Abstract

The combination of multi-modal medical imaging for ischemic stroke infarct segmentation is crucial for clinical treatment. However, existing methods often improve segmentation accuracy at the cost of efficiency, rendering them impractical for mobile health applications. To overcome this limitation, we integrate Mamba, a state-space model for long-sequence modeling, with convolutional operations to capture both global and local dependencies. To further enhance the feature representation, we incorporate multi-scale feature interaction and frequency-domain processing. As a result, we propose a novel Efficient Frequency-enhanced Multi-Scale Network (EFMS-Net) to achieve an optimal trade-off between segmentation accuracy, inference speed, and parameter efficiency. Extensive experiments on four datasets demonstrate the effectiveness and efficiency of EFMS-Net. We release a new dataset to promote further research in ischemic stroke infarct segmentation.
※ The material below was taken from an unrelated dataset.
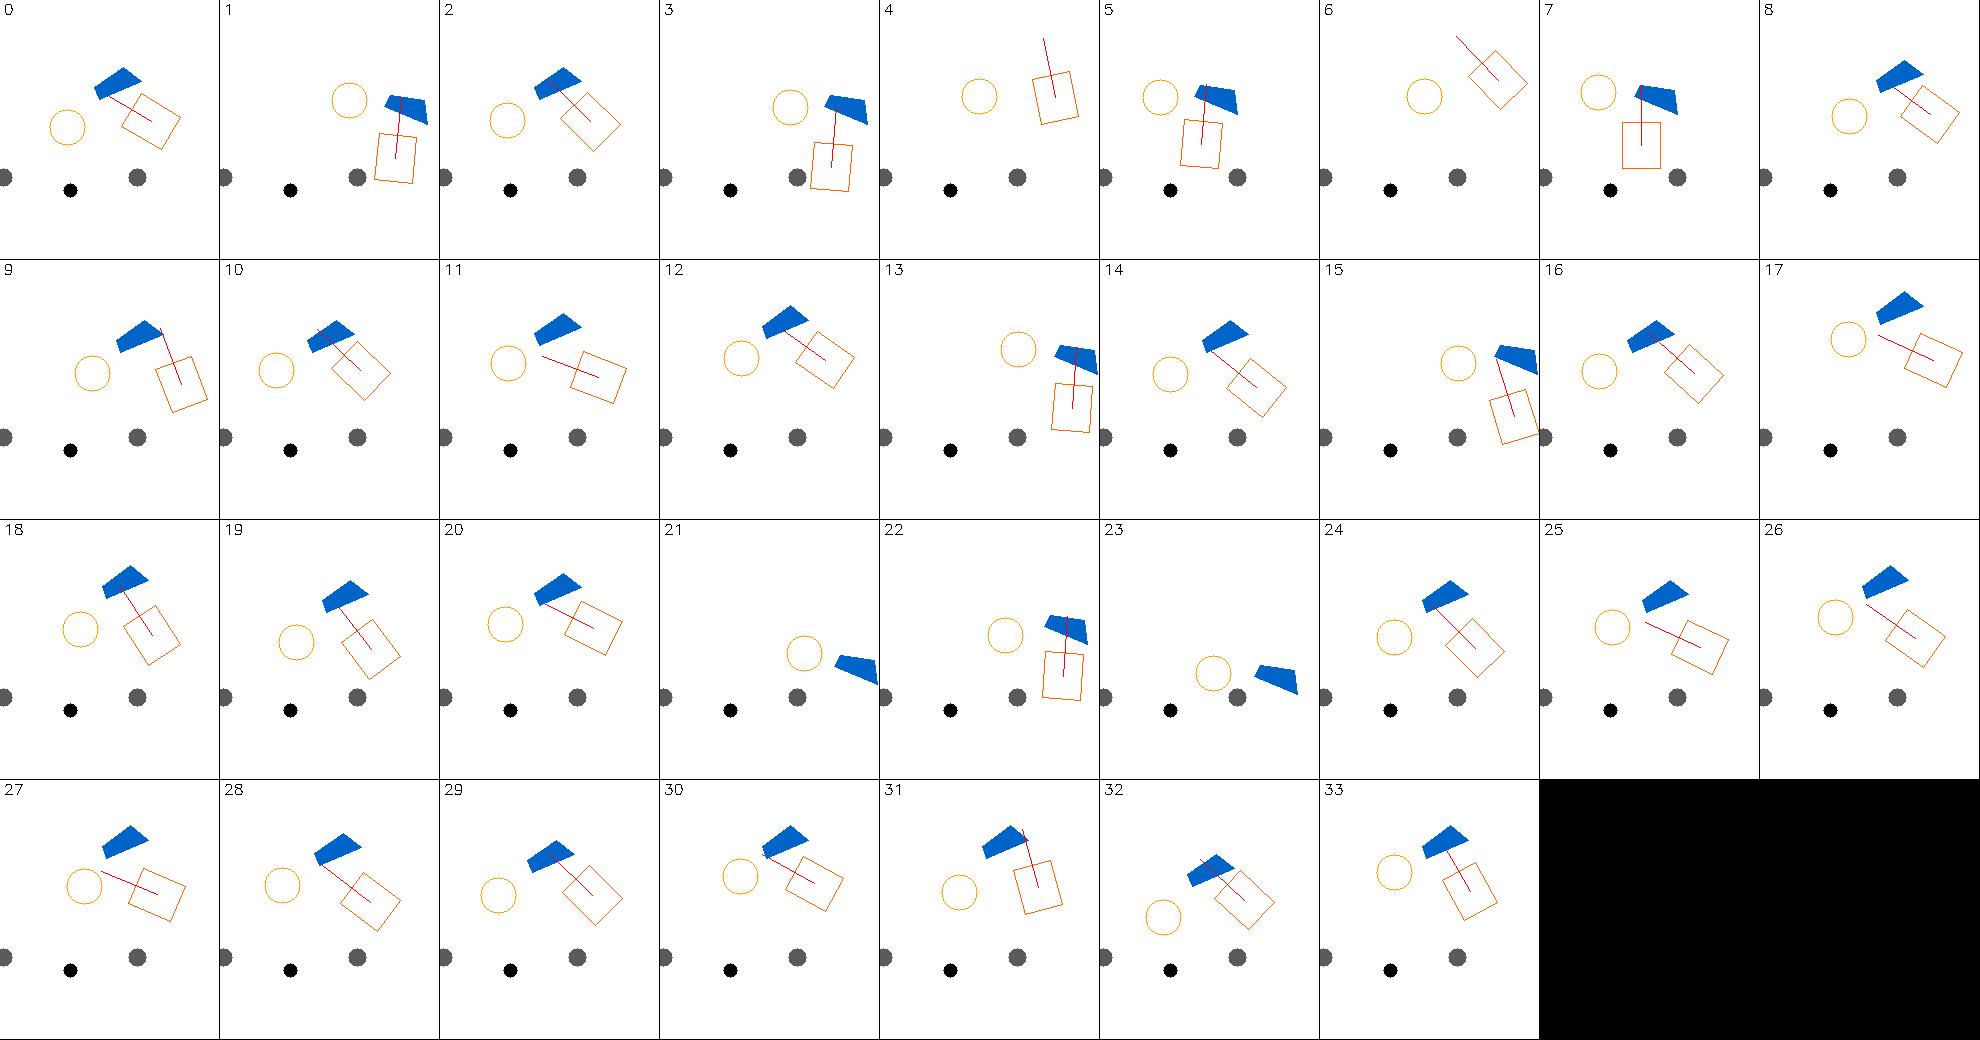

The dataset is available on GitHub.

Links to Paper and Supplementary Materials

Main Paper (Open Access Version): https://papers.miccai.org/miccai-2025/paper/3331_paper.pdf

SharedIt Link: Not yet available

SpringerLink (DOI): Not yet available

Supplementary Material: Not Submitted

Link to the Code Repository

N/A

Link to the Dataset(s)

N/A

BibTex

@InProceedings{YanJie_EFMSNet_MICCAI2025,
        author = { Yang, Jie and Shen, Shaowei and Fan, Xuwei and Chen, Ning and Gao, Zhibin and Huang, Lianfen and Zhan, Yihong},
        title = { { EFMS-Net: Efficient Frequency-Enhanced Multi-Scale Network for Ischemic Stroke Segmentation } },
        booktitle = {proceedings of Medical Image Computing and Computer Assisted Intervention -- MICCAI 2025},
        year = {2025},
        publisher = {Springer Nature Switzerland},
        volume = {LNCS 15962},
        month = {September},
        page = {164 -- 174}
}


Reviews

Review #1

  • Please describe the contribution of the paper

    the author proposed anew solution to stroke lesion segmentation with a focus on inference speed and efficiency, called EFMS-Net. Particularly, the EFMS-Net combines a Dual-branch Adaptive Frequency Fusion (DAFF) block that merges local conv and global mamba-based features in frequency domain using DCT-based attention mechanism; another contribution is the Laplacian-enhanced multi-scale attention (LMSA) block for capturing spatial-channel dependencies and enhancing edges using LOG operator.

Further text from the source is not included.